Putusan ini mengandung dua norma yang ditegaskan oleh MK, yaitu norma yang mengatur tentang konflik kepentingan keluarga petahana tidak bisa dilaksanakan dalam pilkada dan norma yang berlaku bagi anggota DPR, DPD, dan DPRD, yaitu tidak perlu melakukan pengunduran diri dari jabatannya.

Mengenai konflik petahana, MK berpendapat bahwa larangan sebagaimana diatur dalam Pasal 7 huruf r UU Pilkada bertentangan dengan UUD NRI 1945, karena melanggar hak konstitusional warga negara untuk memperoleh hak yang sama dalam hukum dan pemerintahan serta kebebasan setiap orang dari tindakan diskiminatif.

Hal tersebut didasarkan pada UUD NRI 1945 yang menjamin hak konstitusional bagi seluruh warga negara atas hak untuk dipilih. Atas dasar pertimbangan itu, maka materi muatan dalam Pasal 7 huruf r UU PILKADA jelas bertentangan dengan UUD NRI 1945 dan karena itu batal demi hukum.

Baca juga: Pasang Surut Demokrasi Di Indonesia

Kemudian UU No. 8 Tahun 2015 tentang Perubahan Atas UU Nomor 1 Tahun 2015 tentang Penetapan Peraturan Pemerintah Pengganti UU No. 1 Tahun 2014 tentang Pemilihan Gubernur, Bupati, Walikota menjadi UU. Namun, UU tersebut banyak menyisakan beragam persoalan perdebatan politik hukum yang ditandai dengan banyaknya gugatan permohonan uji materil UU tersebut ke Mahkamah Konstitusi (MK).

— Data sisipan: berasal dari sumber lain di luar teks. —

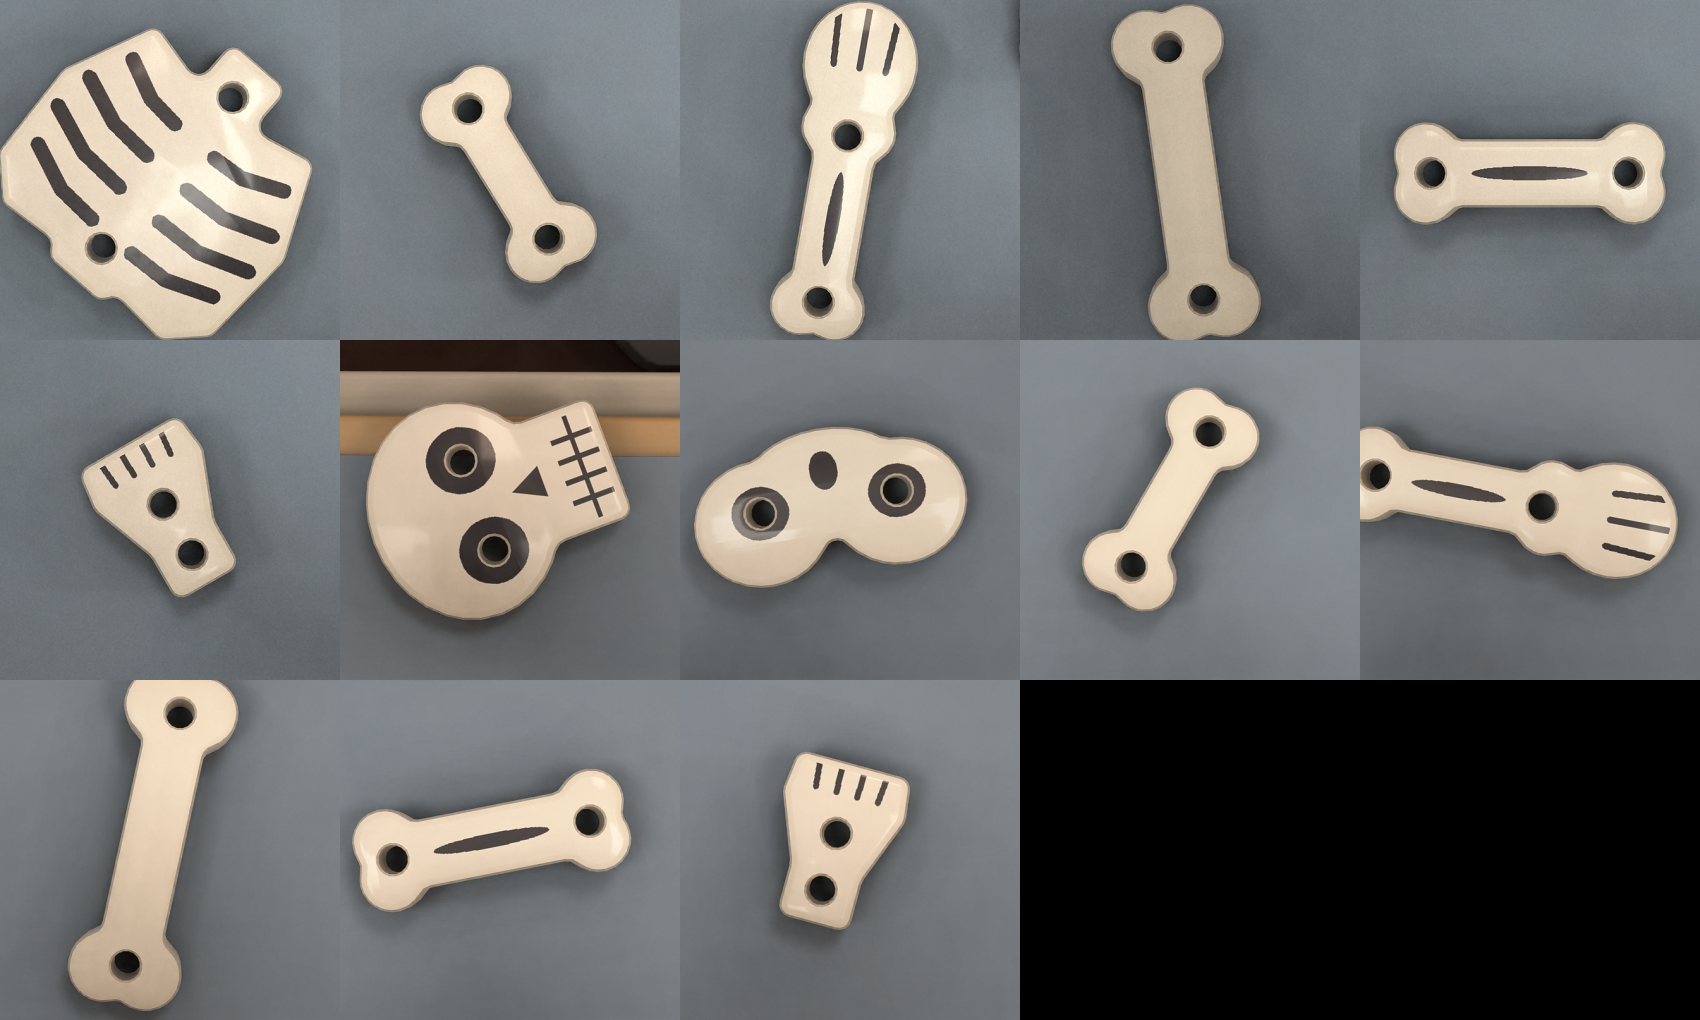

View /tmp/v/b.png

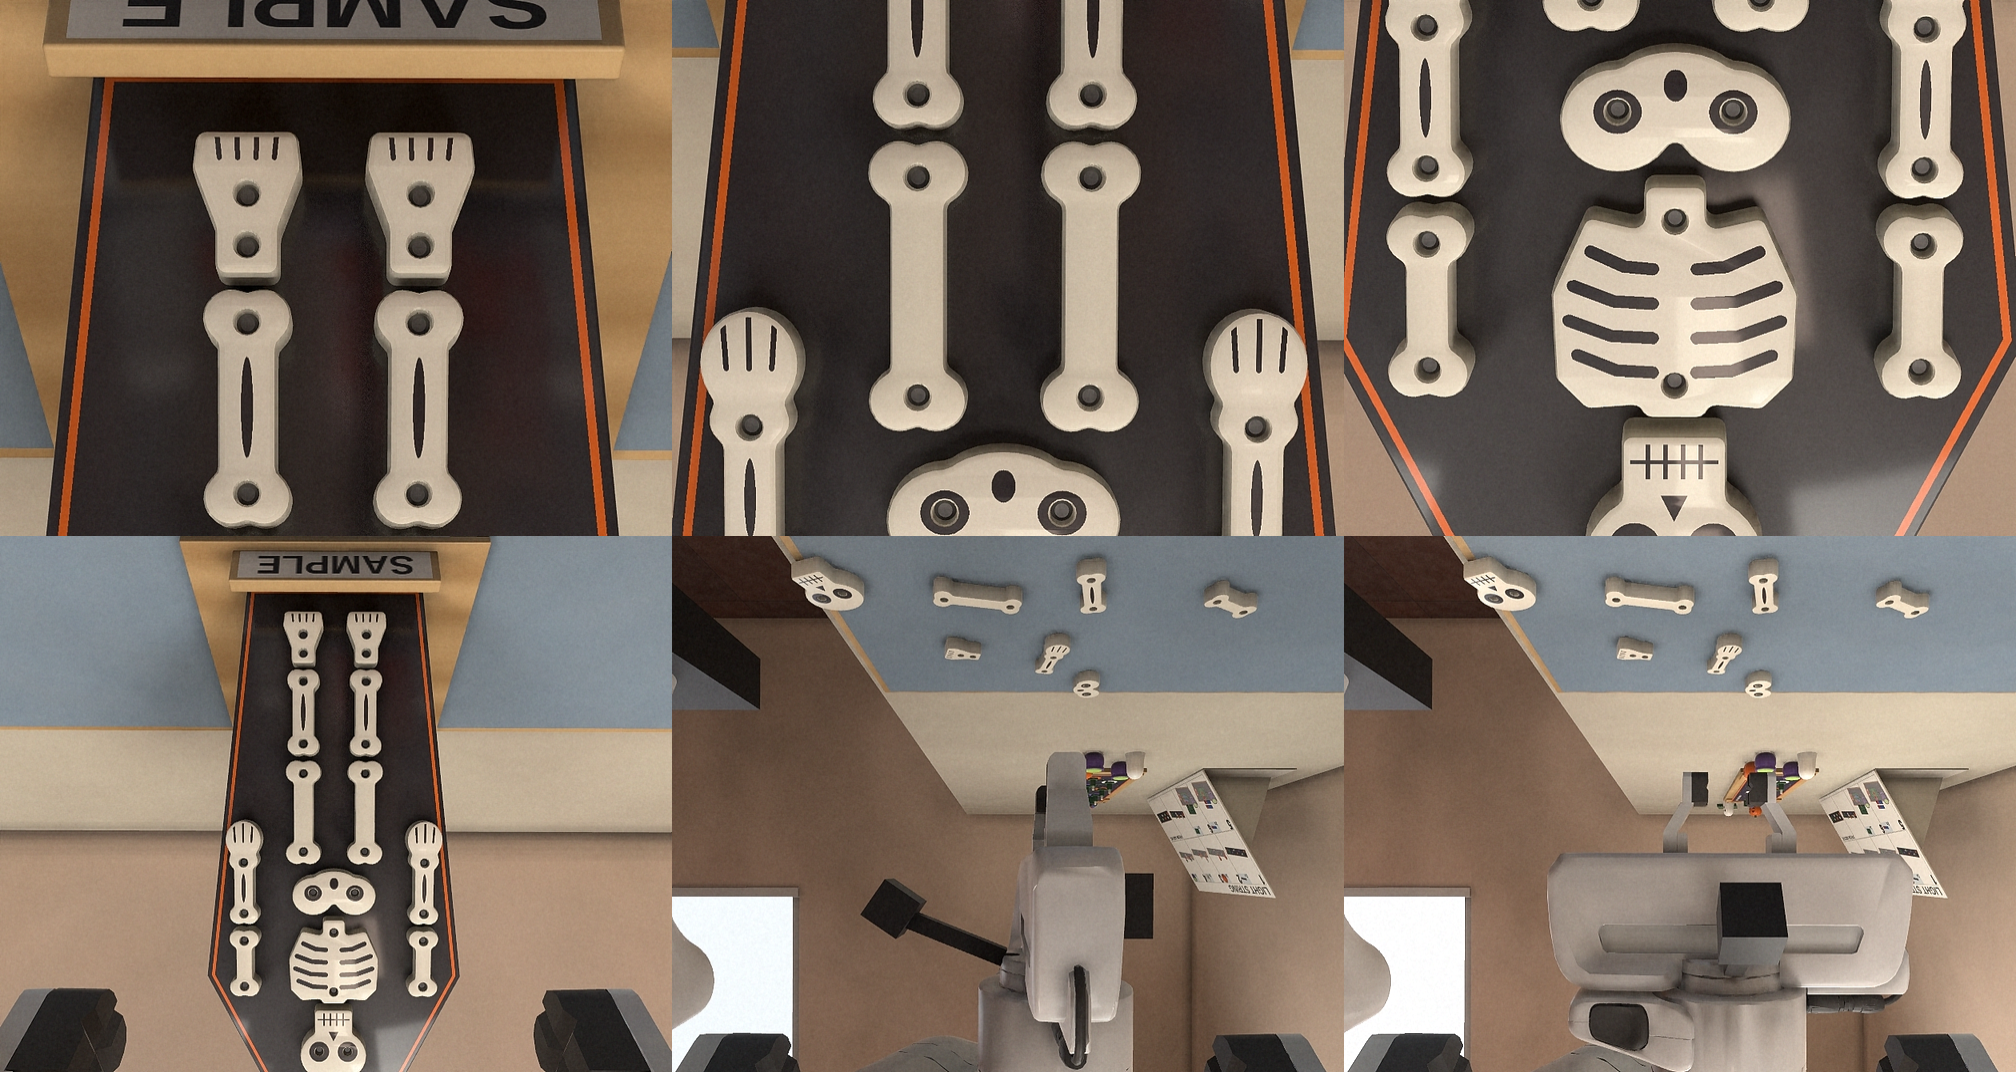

Setidaknya terdapat tiga perkara gugatan yang didaftarkan pada MK terkait UU No. 8 Tahun 2015 yang bermuara pada Pasal 7 (huruf g, r, s, t dan u).

Putusan MK No. 33/PUU-XIII/2015 antara lain menyatakan bahwa pertama, Pasal 7 huruf r beserta penjelasan Pasal 7 huruf r UU Pilkada mengenai persyaratan calon kepala daerah tidak memiliki konflik kepentingan dengan petahana, bertentangan UUD NRI 1945 dan tidak mempunyai kekuatan hukum mengikat.

Kedua, Pasal 7 huruf s UU Pilkada mengenai persyaratan bagi calon kepala daerah yang berasal dari anggota DPR, DPD, atau DPRD wajib memberitahukan pencalonannya kepada Pimpinan lembaganya, conditionally constitution, yaitu bertentangan dengan UUD NRI 1945 dan tidak mempunyai kekuatan hukum mengikat, sepanjang tidak dimaknai dengan mengundurkan diri dari anggota DPR, DPD, atau DPRD sejak ditetapkan memenuhi persyaratan oleh KPU atau KIP sebagai calon kepala daerah. 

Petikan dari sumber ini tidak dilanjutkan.